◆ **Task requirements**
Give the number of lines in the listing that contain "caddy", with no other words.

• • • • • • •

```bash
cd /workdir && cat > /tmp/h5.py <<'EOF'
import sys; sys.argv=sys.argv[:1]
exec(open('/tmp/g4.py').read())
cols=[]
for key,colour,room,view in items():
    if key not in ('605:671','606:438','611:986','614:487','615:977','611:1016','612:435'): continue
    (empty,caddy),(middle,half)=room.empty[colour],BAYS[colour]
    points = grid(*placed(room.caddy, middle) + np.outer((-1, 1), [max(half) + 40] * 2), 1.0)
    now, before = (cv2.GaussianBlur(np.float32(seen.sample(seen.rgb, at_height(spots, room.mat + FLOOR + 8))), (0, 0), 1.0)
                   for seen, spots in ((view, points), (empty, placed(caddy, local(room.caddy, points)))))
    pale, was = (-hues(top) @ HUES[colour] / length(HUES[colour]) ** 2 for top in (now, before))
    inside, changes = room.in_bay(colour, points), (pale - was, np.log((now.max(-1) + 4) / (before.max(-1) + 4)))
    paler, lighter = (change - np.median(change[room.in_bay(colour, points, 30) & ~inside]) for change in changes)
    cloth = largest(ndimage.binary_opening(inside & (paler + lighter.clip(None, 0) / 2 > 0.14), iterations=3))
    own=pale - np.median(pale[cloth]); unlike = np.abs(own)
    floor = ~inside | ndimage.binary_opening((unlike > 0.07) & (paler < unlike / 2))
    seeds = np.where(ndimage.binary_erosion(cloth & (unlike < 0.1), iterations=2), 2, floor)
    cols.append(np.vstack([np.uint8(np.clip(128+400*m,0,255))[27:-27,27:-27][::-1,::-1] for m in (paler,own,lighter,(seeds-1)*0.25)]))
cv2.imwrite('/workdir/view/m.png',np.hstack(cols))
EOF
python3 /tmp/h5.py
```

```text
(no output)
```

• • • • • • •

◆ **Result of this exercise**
3